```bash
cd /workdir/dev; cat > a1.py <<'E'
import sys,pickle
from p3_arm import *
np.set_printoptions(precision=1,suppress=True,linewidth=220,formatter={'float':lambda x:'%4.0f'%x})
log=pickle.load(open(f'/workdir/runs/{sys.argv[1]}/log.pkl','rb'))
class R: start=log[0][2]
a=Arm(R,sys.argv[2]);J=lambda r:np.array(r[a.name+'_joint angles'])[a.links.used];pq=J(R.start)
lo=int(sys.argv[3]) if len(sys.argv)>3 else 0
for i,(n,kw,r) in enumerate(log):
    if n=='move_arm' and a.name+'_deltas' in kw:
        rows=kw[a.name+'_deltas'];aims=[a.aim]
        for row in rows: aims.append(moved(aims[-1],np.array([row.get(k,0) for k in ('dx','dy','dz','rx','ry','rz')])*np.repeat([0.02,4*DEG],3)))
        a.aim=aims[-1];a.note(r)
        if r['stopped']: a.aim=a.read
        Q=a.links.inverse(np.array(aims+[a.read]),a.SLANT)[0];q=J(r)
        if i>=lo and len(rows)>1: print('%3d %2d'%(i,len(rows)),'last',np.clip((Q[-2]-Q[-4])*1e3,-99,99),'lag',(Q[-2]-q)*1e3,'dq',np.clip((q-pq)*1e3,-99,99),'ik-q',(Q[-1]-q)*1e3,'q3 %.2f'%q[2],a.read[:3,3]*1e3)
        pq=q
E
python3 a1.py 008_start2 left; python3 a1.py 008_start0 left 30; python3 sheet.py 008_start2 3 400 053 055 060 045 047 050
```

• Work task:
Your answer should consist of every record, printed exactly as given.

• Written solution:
```bash
cd /workdir/dev; cat > a1.py <<'E'
import sys,pickle
from p3_arm import *
np.set_printoptions(precision=1,suppress=True,linewidth=220,formatter={'float':lambda x:'%4.0f'%x})
log=pickle.load(open(f'/workdir/runs/{sys.argv[1]}/log.pkl','rb'))
class R: start=log[0][2]
a=Arm(R,sys.argv[2]);J=lambda r:np.array(r[a.name+'_joint angles'])[a.links.used];pq=J(R.start)
lo=int(sys.argv[3]) if len(sys.argv)>3 else 0
for i,(n,kw,r) in enumerate(log):
    if n=='move_arm' and a.name+'_deltas' in kw:
        rows=kw[a.name+'_deltas'];aims=[a.aim]
        for row in rows: aims.append(moved(aims[-1],np.array([row.get(k,0) for k in ('dx','dy','dz','rx','ry','rz')])*np.repeat([0.02,4*DEG],3)))
        a.aim=aims[-1];a.note(r)
        if r['stopped']: a.aim=a.read
        Q=a.links.inverse(np.array(aims+[a.read]),a.SLANT)[0];q=J(r)
        if i>=lo and len(rows)>1: print('%3d %2d'%(i,len(rows)),'last',np.clip((Q[-2]-Q[-4])*1e3,-99,99),'lag',(Q[-2]-q)*1e3,'dq',np.clip((q-pq)*1e3,-99,99),'ik-q',(Q[-1]-q)*1e3,'q3 %.2f'%q[2],a.read[:3,3]*1e3)
        pq=q
E
python3 a1.py 008_start2 left; python3 a1.py 008_start0 left 30; python3 sheet.py 008_start2 3 400 053 055 060 045 047 050
```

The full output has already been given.